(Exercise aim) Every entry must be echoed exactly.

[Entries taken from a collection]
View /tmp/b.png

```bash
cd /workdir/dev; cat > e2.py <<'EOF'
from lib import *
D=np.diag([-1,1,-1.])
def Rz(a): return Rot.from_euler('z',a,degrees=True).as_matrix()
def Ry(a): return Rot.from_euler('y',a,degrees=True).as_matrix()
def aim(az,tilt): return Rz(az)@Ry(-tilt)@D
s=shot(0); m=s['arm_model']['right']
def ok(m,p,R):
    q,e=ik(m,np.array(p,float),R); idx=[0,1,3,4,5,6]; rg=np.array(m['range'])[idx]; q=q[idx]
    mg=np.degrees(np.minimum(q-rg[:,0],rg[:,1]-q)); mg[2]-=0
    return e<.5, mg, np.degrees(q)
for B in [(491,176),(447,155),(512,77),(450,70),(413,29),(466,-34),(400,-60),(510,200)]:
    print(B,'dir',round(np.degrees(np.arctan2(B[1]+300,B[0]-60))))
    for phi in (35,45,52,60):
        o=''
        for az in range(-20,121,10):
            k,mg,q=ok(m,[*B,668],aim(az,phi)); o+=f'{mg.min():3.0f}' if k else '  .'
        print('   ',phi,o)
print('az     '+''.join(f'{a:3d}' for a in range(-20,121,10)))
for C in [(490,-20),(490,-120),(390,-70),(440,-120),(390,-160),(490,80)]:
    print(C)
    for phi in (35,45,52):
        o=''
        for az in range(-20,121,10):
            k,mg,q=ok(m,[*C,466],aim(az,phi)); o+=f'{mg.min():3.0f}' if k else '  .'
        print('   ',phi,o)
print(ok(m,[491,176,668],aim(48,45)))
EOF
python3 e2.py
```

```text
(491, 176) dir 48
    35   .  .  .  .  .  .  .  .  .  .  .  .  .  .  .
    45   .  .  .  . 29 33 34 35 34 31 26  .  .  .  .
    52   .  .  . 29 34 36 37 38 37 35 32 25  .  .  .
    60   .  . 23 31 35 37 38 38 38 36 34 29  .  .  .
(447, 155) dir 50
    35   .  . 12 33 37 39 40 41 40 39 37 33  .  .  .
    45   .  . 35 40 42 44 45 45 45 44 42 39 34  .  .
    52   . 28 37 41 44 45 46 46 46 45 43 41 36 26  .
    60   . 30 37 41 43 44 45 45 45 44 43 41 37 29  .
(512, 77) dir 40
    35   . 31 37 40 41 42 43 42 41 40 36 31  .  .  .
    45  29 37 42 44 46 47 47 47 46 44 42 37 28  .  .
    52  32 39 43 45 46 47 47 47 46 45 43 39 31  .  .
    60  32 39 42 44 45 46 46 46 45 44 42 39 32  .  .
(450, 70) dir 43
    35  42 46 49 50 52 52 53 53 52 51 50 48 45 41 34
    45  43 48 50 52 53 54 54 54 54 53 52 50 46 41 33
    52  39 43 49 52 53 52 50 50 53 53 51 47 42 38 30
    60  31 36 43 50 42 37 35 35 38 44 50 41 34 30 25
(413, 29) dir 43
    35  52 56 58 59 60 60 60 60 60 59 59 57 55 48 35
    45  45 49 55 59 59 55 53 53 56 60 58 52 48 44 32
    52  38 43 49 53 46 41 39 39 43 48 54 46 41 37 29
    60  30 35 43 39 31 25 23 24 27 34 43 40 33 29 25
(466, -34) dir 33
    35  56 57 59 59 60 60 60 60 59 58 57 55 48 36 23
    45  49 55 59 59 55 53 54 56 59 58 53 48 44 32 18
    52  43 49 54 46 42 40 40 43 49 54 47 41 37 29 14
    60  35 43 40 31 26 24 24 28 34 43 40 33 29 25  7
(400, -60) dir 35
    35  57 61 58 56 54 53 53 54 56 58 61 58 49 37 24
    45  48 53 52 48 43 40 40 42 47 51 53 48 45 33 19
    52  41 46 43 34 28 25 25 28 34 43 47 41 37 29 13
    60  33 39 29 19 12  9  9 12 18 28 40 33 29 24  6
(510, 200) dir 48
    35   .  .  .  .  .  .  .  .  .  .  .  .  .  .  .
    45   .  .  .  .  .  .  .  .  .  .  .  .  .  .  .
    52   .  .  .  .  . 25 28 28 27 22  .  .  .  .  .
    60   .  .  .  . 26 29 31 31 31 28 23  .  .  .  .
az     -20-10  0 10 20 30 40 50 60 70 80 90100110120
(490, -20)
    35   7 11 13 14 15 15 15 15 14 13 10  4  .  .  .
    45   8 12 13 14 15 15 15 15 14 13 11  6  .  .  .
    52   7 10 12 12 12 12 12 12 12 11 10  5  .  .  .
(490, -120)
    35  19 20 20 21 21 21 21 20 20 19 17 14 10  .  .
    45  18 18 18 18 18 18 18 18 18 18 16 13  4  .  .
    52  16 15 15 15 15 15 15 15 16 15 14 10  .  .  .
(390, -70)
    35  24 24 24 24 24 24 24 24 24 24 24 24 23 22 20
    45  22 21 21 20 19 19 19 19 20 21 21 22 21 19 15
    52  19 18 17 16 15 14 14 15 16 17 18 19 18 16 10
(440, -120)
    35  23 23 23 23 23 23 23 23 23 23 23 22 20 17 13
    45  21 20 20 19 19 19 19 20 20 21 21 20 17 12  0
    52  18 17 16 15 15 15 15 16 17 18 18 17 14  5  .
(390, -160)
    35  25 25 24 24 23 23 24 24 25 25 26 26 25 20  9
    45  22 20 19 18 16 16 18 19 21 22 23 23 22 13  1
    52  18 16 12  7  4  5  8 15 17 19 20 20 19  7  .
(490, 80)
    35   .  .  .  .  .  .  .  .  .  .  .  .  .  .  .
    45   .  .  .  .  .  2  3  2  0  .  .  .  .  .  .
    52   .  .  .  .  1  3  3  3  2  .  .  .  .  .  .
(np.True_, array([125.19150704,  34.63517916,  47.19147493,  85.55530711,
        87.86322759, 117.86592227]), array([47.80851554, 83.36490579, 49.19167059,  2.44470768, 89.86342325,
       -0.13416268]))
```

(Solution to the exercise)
View /tmp/b.png

```bash
cd /workdir/dev; cat > e2.py <<'EOF'
from lib import *
D=np.diag([-1,1,-1.])
def Rz(a): return Rot.from_euler('z',a,degrees=True).as_matrix()
def Ry(a): return Rot.from_euler('y',a,degrees=True).as_matrix()
def aim(az,tilt): return Rz(az)@Ry(-tilt)@D
s=shot(0); m=s['arm_model']['right']
def ok(m,p,R):
    q,e=ik(m,np.array(p,float),R); idx=[0,1,3,4,5,6]; rg=np.array(m['range'])[idx]; q=q[idx]
    mg=np.degrees(np.minimum(q-rg[:,0],rg[:,1]-q)); mg[2]-=0
    return e<.5, mg, np.degrees(q)
for B in [(491,176),(447,155),(512,77),(450,70),(413,29),(466,-34),(400,-60),(510,200)]:
    print(B,'dir',round(np.degrees(np.arctan2(B[1]+300,B[0]-60))))
    for phi in (35,45,52,60):
        o=''
        for az in range(-20,121,10):
            k,mg,q=ok(m,[*B,668],aim(az,phi)); o+=f'{mg.min():3.0f}' if k else '  .'
        print('   ',phi,o)
print('az     '+''.join(f'{a:3d}' for a in range(-20,121,10)))
for C in [(490,-20),(490,-120),(390,-70),(440,-120),(390,-160),(490,80)]:
    print(C)
    for phi in (35,45,52):
        o=''
        for az in range(-20,121,10):
            k,mg,q=ok(m,[*C,466],aim(az,phi)); o+=f'{mg.min():3.0f}' if k else '  .'
        print('   ',phi,o)
print(ok(m,[491,176,668],aim(48,45)))
EOF
python3 e2.py
```

```text
(491, 176) dir 48
    35   .  .  .  .  .  .  .  .  .  .  .  .  .  .  .
    45   .  .  .  . 29 33 34 35 34 31 26  .  .  .  .
    52   .  .  . 29 34 36 37 38 37 35 32 25  .  .  .
    60   .  . 23 31 35 37 38 38 38 36 34 29  .  .  .
(447, 155) dir 50
    35   .  . 12 33 37 39 40 41 40 39 37 33  .  .  .
    45   .  . 35 40 42 44 45 45 45 44 42 39 34  .  .
    52   . 28 37 41 44 45 46 46 46 45 43 41 36 26  .
    60   . 30 37 41 43 44 45 45 45 44 43 41 37 29  .
(512, 77) dir 40
    35   . 31 37 40 41 42 43 42 41 40 36 31  .  .  .
    45  29 37 42 44 46 47 47 47 46 44 42 37 28  .  .
    52  32 39 43 45 46 47 47 47 46 45 43 39 31  .  .
    60  32 39 42 44 45 46 46 46 45 44 42 39 32  .  .
(450, 70) dir 43
    35  42 46 49 50 52 52 53 53 52 51 50 48 45 41 34
    45  43 48 50 52 53 54 54 54 54 53 52 50 46 41 33
    52  39 43 49 52 53 52 50 50 53 53 51 47 42 38 30
    60  31 36 43 50 42 37 35 35 38 44 50 41 34 30 25
(413, 29) dir 43
    35  52 56 58 59 60 60 60 60 60 59 59 57 55 48 35
    45  45 49 55 59 59 55 53 53 56 60 58 52 48 44 32
    52  38 43 49 53 46 41 39 39 43 48 54 46 41 37 29
    60  30 35 43 39 31 25 23 24 27 34 43 40 33 29 25
(466, -34) dir 33
    35  56 57 59 59 60 60 60 60 59 58 57 55 48 36 23
    45  49 55 59 59 55 53 54 56 59 58 53 48 44 32 18
    52  43 49 54 46 42 40 40 43 49 54 47 41 37 29 14
    60  35 43 40 31 26 24 24 28 34 43 40 33 29 25  7
(400, -60) dir 35
    35  57 61 58 56 54 53 53 54 56 58 61 58 49 37 24
    45  48 53 52 48 43 40 40 42 47 51 53 48 45 33 19
    52  41 46 43 34 28 25 25 28 34 43 47 41 37 29 13
    60  33 39 29 19 12  9  9 12 18 28 40 33 29 24  6
(510, 200) dir 48
    35   .  .  .  .  .  .  .  .  .  .  .  .  .  .  .
    45   .  .  .  .  .  .  .  .  .  .  .  .  .  .  .
    52   .  .  .  .  . 25 28 28 27 22  .  .  .  .  .
    60   .  .  .  . 26 29 31 31 31 28 23  .  .  .  .
az     -20-10  0 10 20 30 40 50 60 70 80 90100110120
(490, -20)
    35   7 11 13 14 15 15 15 15 14 13 10  4  .  .  .
    45   8 12 13 14 15 15 15 15 14 13 11  6  .  .  .
    52   7 10 12 12 12 12 12 12 12 11 10  5  .  .  .
(490, -120)
    35  19 20 20 21 21 21 21 20 20 19 17 14 10  .  .
    45  18 18 18 18 18 18 18 18 18 18 16 13  4  .  .
    52  16 15 15 15 15 15 15 15 16 15 14 10  .  .  .
(390, -70)
    35  24 24 24 24 24 24 24 24 24 24 24 24 23 22 20
    45  22 21 21 20 19 19 19 19 20 21 21 22 21 19 15
    52  19 18 17 16 15 14 14 15 16 17 18 19 18 16 10
(440, -120)
    35  23 23 23 23 23 23 23 23 23 23 23 22 20 17 13
    45  21 20 20 19 19 19 19 20 20 21 21 20 17 12  0
    52  18 17 16 15 15 15 15 16 17 18 18 17 14  5  .
(390, -160)
    35  25 25 24 24 23 23 24 24 25 25 26 26 25 20  9
    45  22 20 19 18 16 16 18 19 21 22 23 23 22 13  1
    52  18 16 12  7  4  5  8 15 17 19 20 20 19  7  .
(490, 80)
    35   .  .  .  .  .  .  .  .  .  .  .  .  .  .  .
    45   .  .  .  .  .  2  3  2  0  .  .  .  .  .  .
    52   .  .  .  .  1  3  3  3  2  .  .  .  .  .  .
(np.True_, array([125.19150704,  34.63517916,  47.19147493,  85.55530711,
        87.86322759, 117.86592227]), array([47.80851554, 83.36490579, 49.19167059,  2.44470768, 89.86342325,
       -0.13416268]))
```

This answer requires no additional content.